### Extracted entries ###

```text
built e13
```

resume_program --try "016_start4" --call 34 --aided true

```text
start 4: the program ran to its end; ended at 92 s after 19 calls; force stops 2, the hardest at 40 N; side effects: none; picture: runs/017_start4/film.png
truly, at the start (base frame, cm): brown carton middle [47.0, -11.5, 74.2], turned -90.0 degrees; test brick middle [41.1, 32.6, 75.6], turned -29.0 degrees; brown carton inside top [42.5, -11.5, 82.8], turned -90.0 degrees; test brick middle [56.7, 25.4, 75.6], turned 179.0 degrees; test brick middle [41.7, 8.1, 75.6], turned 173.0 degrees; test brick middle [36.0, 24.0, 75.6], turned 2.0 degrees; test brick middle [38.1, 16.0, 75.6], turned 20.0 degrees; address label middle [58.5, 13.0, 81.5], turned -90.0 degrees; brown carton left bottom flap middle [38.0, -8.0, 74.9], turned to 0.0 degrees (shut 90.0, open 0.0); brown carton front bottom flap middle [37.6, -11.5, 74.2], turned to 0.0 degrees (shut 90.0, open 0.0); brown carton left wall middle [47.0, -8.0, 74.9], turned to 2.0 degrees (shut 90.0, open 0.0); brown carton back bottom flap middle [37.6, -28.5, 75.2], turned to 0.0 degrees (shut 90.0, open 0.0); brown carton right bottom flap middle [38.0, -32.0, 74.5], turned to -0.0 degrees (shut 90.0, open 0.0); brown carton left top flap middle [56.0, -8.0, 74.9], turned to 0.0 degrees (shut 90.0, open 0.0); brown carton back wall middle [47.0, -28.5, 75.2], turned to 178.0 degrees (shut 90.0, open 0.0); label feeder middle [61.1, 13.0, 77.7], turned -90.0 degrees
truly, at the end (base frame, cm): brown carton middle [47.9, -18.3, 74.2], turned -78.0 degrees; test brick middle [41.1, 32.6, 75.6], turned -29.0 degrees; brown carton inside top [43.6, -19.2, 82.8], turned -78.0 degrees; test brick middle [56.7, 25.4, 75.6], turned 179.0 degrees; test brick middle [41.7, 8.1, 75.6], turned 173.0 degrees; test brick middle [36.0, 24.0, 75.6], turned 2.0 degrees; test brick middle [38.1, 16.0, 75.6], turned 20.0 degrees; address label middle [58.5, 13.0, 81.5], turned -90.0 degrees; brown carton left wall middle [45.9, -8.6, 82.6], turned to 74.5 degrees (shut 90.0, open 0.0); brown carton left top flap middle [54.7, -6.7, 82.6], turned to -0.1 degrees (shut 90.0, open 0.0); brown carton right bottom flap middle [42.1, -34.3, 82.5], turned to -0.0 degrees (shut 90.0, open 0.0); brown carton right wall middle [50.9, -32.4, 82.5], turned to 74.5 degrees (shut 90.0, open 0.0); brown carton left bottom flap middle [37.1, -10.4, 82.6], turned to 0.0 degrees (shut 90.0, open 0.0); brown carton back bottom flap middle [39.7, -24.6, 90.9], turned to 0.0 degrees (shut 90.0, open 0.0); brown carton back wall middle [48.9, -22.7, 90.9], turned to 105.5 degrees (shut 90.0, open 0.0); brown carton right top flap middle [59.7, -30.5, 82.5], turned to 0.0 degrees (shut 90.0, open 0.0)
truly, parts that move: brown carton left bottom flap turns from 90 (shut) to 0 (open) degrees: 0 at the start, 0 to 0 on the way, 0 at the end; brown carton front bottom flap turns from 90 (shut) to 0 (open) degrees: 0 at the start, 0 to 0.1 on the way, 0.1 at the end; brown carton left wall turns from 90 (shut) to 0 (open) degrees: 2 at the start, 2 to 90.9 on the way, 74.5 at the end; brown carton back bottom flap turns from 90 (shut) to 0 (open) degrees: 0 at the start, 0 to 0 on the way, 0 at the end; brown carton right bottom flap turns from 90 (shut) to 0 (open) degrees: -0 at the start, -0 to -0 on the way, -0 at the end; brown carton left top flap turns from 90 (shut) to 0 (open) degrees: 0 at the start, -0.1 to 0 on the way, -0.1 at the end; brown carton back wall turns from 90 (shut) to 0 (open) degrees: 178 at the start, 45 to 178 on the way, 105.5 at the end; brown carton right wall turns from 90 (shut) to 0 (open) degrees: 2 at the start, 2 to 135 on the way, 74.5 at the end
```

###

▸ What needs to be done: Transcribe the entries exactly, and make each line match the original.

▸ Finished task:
```text
built e13
```

resume_program --try "016_start4" --call 34 --aided true

```text
start 4: the program ran to its end; ended at 92 s after 19 calls; force stops 2, the hardest at 40 N; side effects: none; picture: runs/017_start4/film.png
truly, at the start (base frame, cm): brown carton middle [47.0, -11.5, 74.2], turned -90.0 degrees; test brick middle [41.1, 32.6, 75.6], turned -29.0 degrees; brown carton inside top [42.5, -11.5, 82.8], turned -90.0 degrees; test brick middle [56.7, 25.4, 75.6], turned 179.0 degrees; test brick middle [41.7, 8.1, 75.6], turned 173.0 degrees; test brick middle [36.0, 24.0, 75.6], turned 2.0 degrees; test brick middle [38.1, 16.0, 75.6], turned 20.0 degrees; address label middle [58.5, 13.0, 81.5], turned -90.0 degrees; brown carton left bottom flap middle [38.0, -8.0, 74.9], turned to 0.0 degrees (shut 90.0, open 0.0); brown carton front bottom flap middle [37.6, -11.5, 74.2], turned to 0.0 degrees (shut 90.0, open 0.0); brown carton left wall middle [47.0, -8.0, 74.9], turned to 2.0 degrees (shut 90.0, open 0.0); brown carton back bottom flap middle [37.6, -28.5, 75.2], turned to 0.0 degrees (shut 90.0, open 0.0); brown carton right bottom flap middle [38.0, -32.0, 74.5], turned to -0.0 degrees (shut 90.0, open 0.0); brown carton left top flap middle [56.0, -8.0, 74.9], turned to 0.0 degrees (shut 90.0, open 0.0); brown carton back wall middle [47.0, -28.5, 75.2], turned to 178.0 degrees (shut 90.0, open 0.0); label feeder middle [61.1, 13.0, 77.7], turned -90.0 degrees
truly, at the end (base frame, cm): brown carton middle [47.9, -18.3, 74.2], turned -78.0 degrees; test brick middle [41.1, 32.6, 75.6], turned -29.0 degrees; brown carton inside top [43.6, -19.2, 82.8], turned -78.0 degrees; test brick middle [56.7, 25.4, 75.6], turned 179.0 degrees; test brick middle [41.7, 8.1, 75.6], turned 173.0 degrees; test brick middle [36.0, 24.0, 75.6], turned 2.0 degrees; test brick middle [38.1, 16.0, 75.6], turned 20.0 degrees; address label middle [58.5, 13.0, 81.5], turned -90.0 degrees; brown carton left wall middle [45.9, -8.6, 82.6], turned to 74.5 degrees (shut 90.0, open 0.0); brown carton left top flap middle [54.7, -6.7, 82.6], turned to -0.1 degrees (shut 90.0, open 0.0); brown carton right bottom flap middle [42.1, -34.3, 82.5], turned to -0.0 degrees (shut 90.0, open 0.0); brown carton right wall middle [50.9, -32.4, 82.5], turned to 74.5 degrees (shut 90.0, open 0.0); brown carton left bottom flap middle [37.1, -10.4, 82.6], turned to 0.0 degrees (shut 90.0, open 0.0); brown carton back bottom flap middle [39.7, -24.6, 90.9], turned to 0.0 degrees (shut 90.0, open 0.0); brown carton back wall middle [48.9, -22.7, 90.9], turned to 105.5 degrees (shut 90.0, open 0.0); brown carton right top flap middle [59.7, -30.5, 82.5], turned to 0.0 degrees (shut 90.0, open 0.0)
truly, parts that move: brown carton left bottom flap turns from 90 (shut) to 0 (open) degrees: 0 at the start, 0 to 0 on the way, 0 at the end; brown carton front bottom flap turns from 90 (shut) to 0 (open) degrees: 0 at the start, 0 to 0.1 on the way, 0.1 at the end; brown carton left wall turns from 90 (shut) to 0 (open) degrees: 2 at the start, 2 to 90.9 on the way, 74.5 at the end; brown carton back bottom flap turns from 90 (shut) to 0 (open) degrees: 0 at the start, 0 to 0 on the way, 0 at the end; brown carton right bottom flap turns from 90 (shut) to 0 (open) degrees: -0 at the start, -0 to -0 on the way, -0 at the end; brown carton left top flap turns from 90 (shut) to 0 (open) degrees: 0 at the start, -0.1 to 0 on the way, -0.1 at the end; brown carton back wall turns from 90 (shut) to 0 (open) degrees: 178 at the start, 45 to 178 on the way, 105.5 at the end; brown carton right wall turns from 90 (shut) to 0 (open) degrees: 2 at the start, 2 to 135 on the way, 74.5 at the end
```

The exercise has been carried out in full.